From an on-chain perspective, the “true market average” price level is currently around $78,000, which is an important cost benchmark for Bitcoin spot liquidity. If Bitcoin can sustain above $80k, further multiplier effects could be triggered, allowing bulls to dominate.
Ethereum key levels
ETH is currently trading above $2,300, following Bitcoin’s overall trend. Major resistance lies in the $2,450–$2,500 range. If it can break through this zone and Ethereum ETF fund flows continue to improve, ETH/BTC could further rebound, challenging $2,650. Conversely, if it pulls back, $2,200 remains the main support zone.
Trading suggestions
Short-term: Bitcoin’s current futures open interest has surged to a historic high, with high leverage stacking creating an extreme “long-short chain explosion” scenario. If your positions are profitable, consider gradually taking profits and waiting for a confirmation signal at $78,000–$79,000. Enter new positions on the right side once the price effectively stabilizes above $82,000, confirming a bullish structure. For Ethereum, focus on the breakout of the $2,450–$2,500 zone; go long only if ETH clearly outperforms Bitcoin. If already profitable, gradually close positions and wait for a pullback to $78,000–$79,000 for confirmation. Enter on the right side once the price stabilizes above $82,000, confirming a bullish structure. Keep an eye on the breakout of $2,450–$2,500 for ETH, and only go long if ETH shows clear strength over Bitcoin.

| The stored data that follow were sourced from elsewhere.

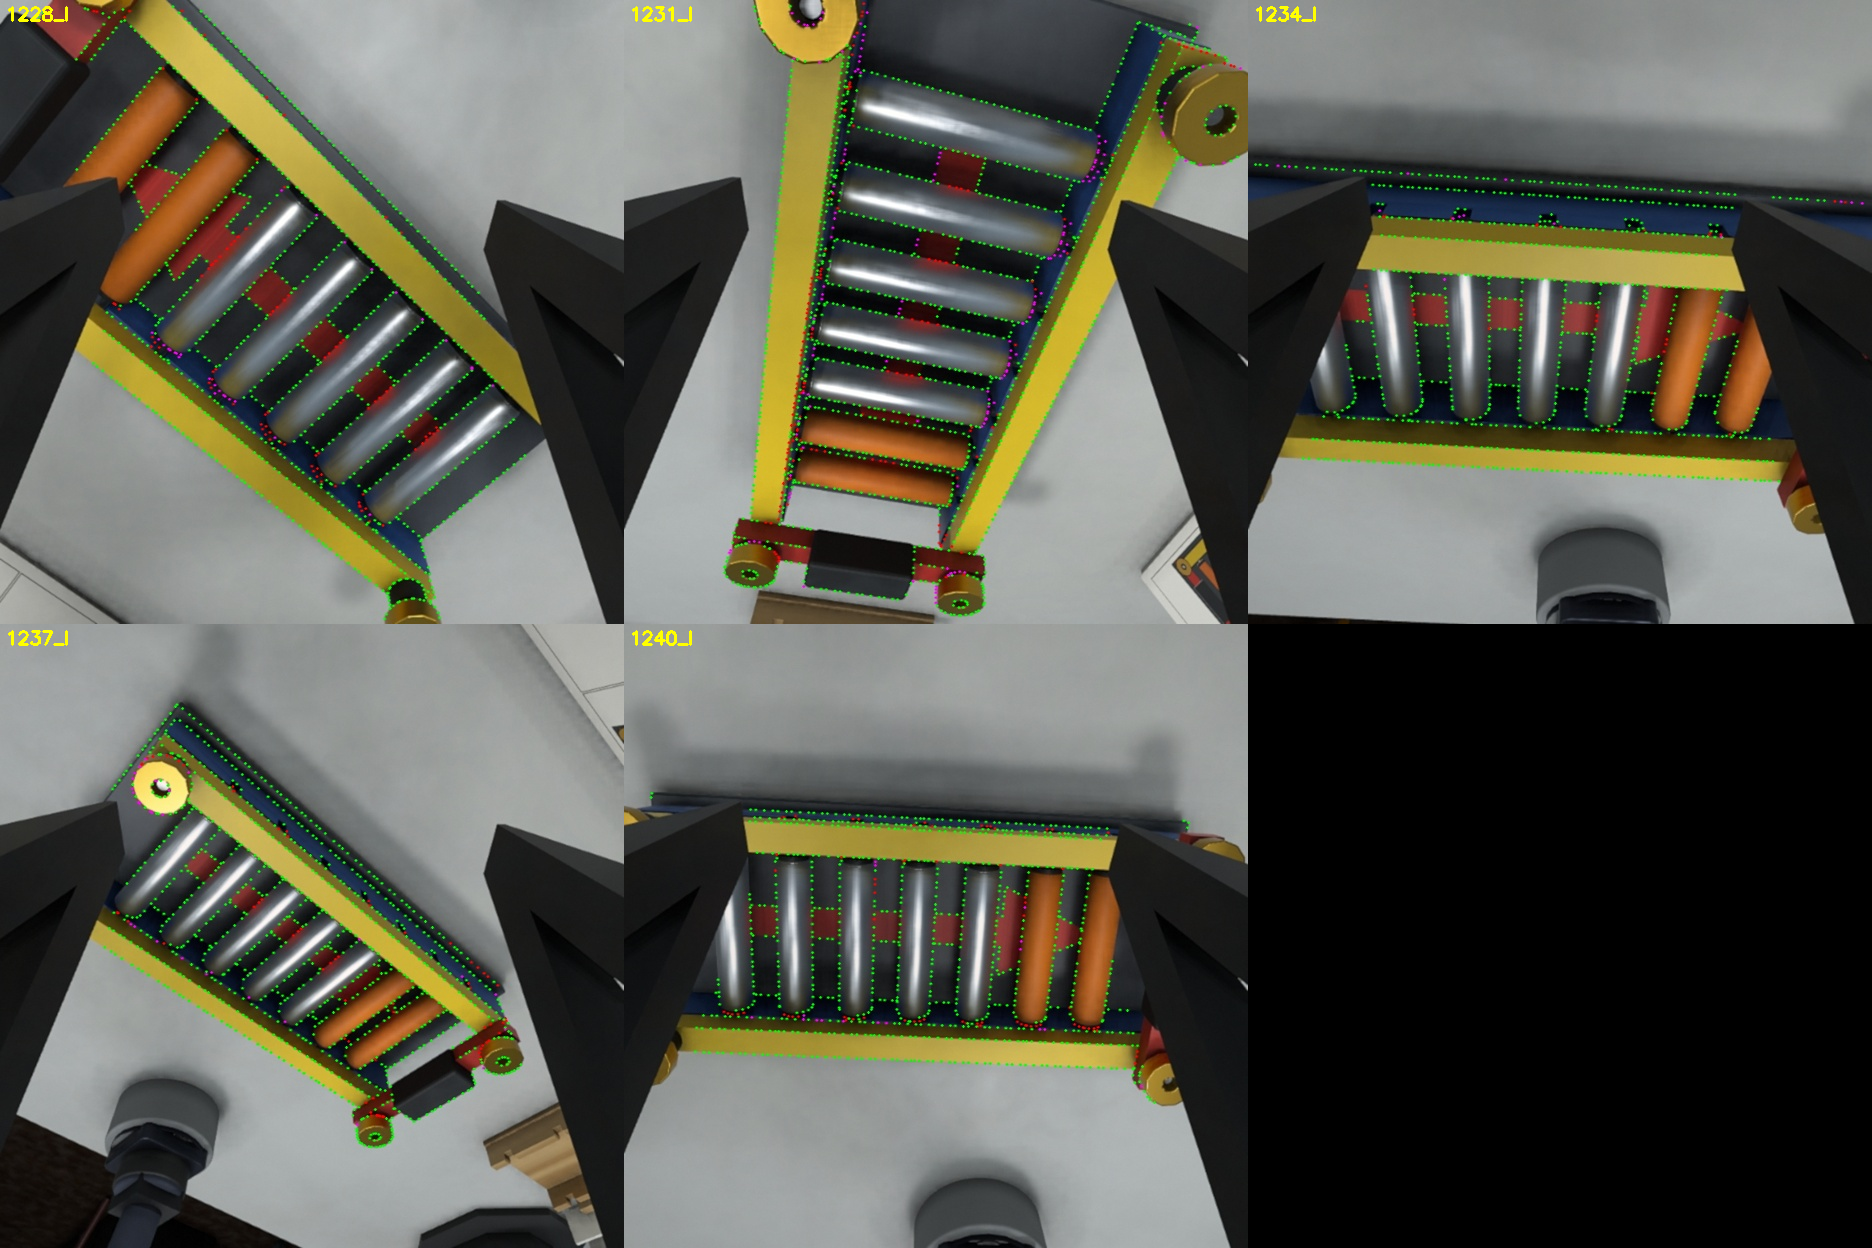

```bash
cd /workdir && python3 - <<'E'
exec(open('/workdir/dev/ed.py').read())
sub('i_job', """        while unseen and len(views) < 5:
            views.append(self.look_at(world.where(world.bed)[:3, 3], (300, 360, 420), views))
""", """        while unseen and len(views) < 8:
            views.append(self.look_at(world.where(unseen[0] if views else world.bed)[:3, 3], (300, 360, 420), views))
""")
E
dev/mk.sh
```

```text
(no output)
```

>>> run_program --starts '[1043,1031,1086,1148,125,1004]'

Mid-to-long-term: Bitcoin’s return above $80k marks the end of the deleveraging process that has been ongoing since the end of last year. This suggests that the bottom is likely lifted. You can wait for a pullback to the $77,000–$78,000 zone to strategically build positions.
The current bull market structure is still driven by spot holdings, with large ETF fund inflows and technical indicators providing bottom support. For long-term investors optimistic about the future of digital assets, gradually accumulating on better information windows remains the most rational strategy.
Key risks
Excessive leverage: The entire market’s futures holdings have exceeded $64 billion, setting a record. Massive open interest means the market could sharply reverse due to liquidations at any time.
Geopolitical risks: The blockade in the Strait of Hormuz has not yet been confirmed by Iran, and the current “ceasefire benefits” remain fragile. If key issues like nuclear negotiations escalate, market premiums could suddenly reverse.
ETF funds are not omnipotent: While ETF inflows provide liquidity support at the $80,000 level, their control over the broader market is limited. If the macro environment in US stocks further destabilizes, ETF fund flows could be systematically withdrawn at any time.